Il denominatore comune di queste due strategie sta nell’atteggiamento volto all’innovazione e alla ricerca continua. In particolare, le aziende ed i Team che vogliono continuare a crescere, devono sviluppare queste competenze:

 

  • Capacità di ascoltare il mercato, soprattutto quei segnali che ci dimostrano che non stiamo andando nella direzione giusta, anche se in quella strategia ci abbiamo investito molto;
  • Capacità di porre le domande giuste al mercato, perché questo ci dia non una conferma, ma delle risposte che ci permettono di catturare nuove opportunità;
  • Capacità di gestire riunioni estremamente efficaci con i Team. Sapere innovare vuol dire essere in grado di facilitare riunioni in cui tutti danno il proprio contributo, creando un team a volte diverso, con persone che vanno dai Top Manager, più versati alla strategia, agli operatori di prima linea, che conoscono molto meglio il mercato e l’umore delle persone. In questo senso, occorrono persone con ottime doti di Facilitazione e Coaching per guidare la giornata e la riunione;
  • Capacità di tradurre l’innovazione in azione. Molte delle idee in azienda trovano dei filtri che non permettono loro di vedere la luce del sole: quando il Board di IBM ha rifiutato a 5 suoi dipendenti di perseguire la loro idea, questi hanno lasciato l’azienda creando SAP, uno dei software più utilizzati al mondo. Rischiare, con attenzione, fa parte del DNA delle aziende più innovative e sane perché genera sempre nuovi prodotti, servizi e processi, le mantiene attente e moderne e continua a generare profitti, anche se alcuni mercati cambiano o scompaiono.

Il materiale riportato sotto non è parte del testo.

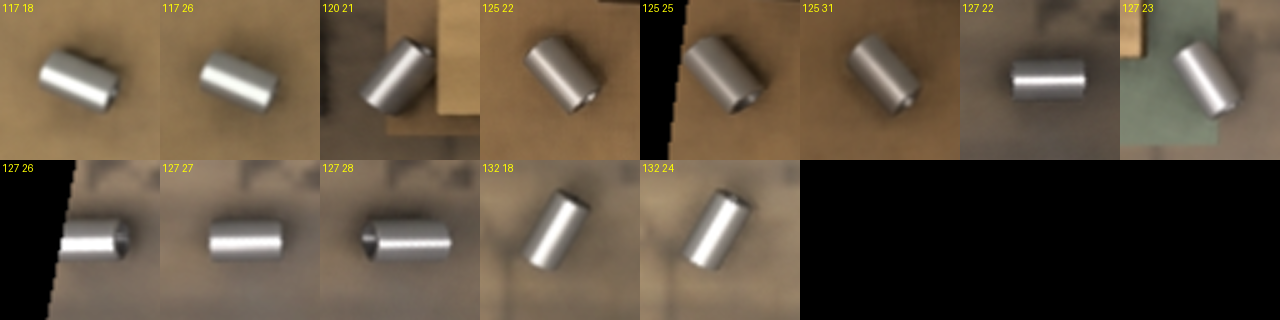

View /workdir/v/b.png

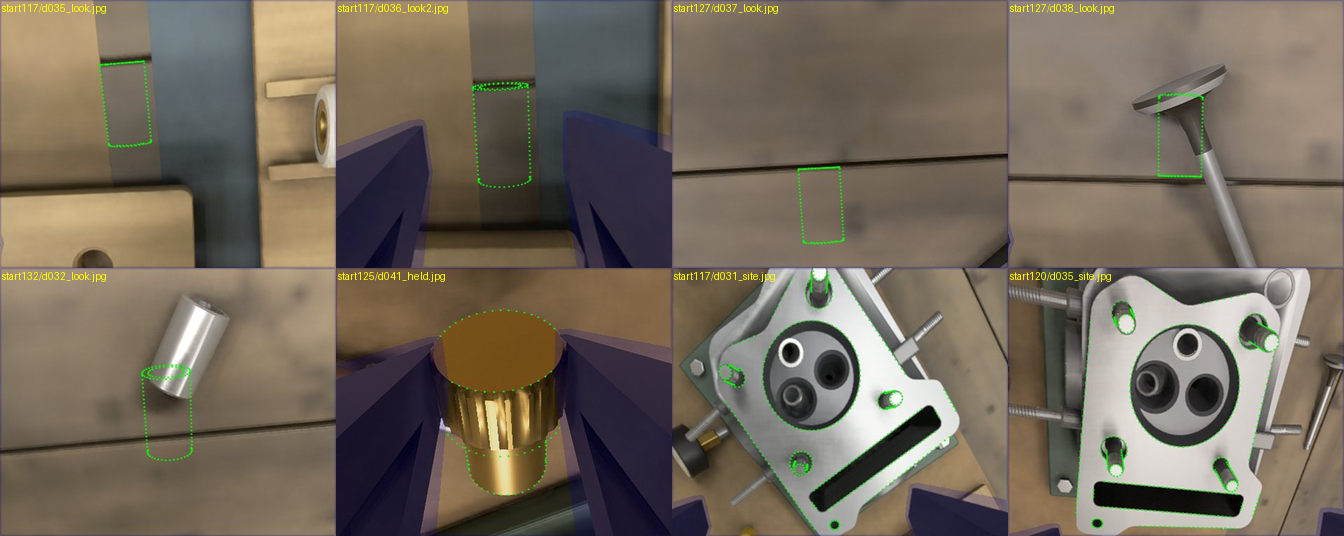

  • Capacità di chiedere feedback. Essere umili e chiedere ai clienti cosa pensano di noi. Accettare quello che ci dicono, anche se non ci piace, ed agire di conseguenza. Se ci ritroviamo a dovere “spiegare” ai clienti i benefici del nostro prodotto per “convincerli” a comprarlo, siamo nella strada sbagliata. Invece di parlare tanto, ascoltiamo.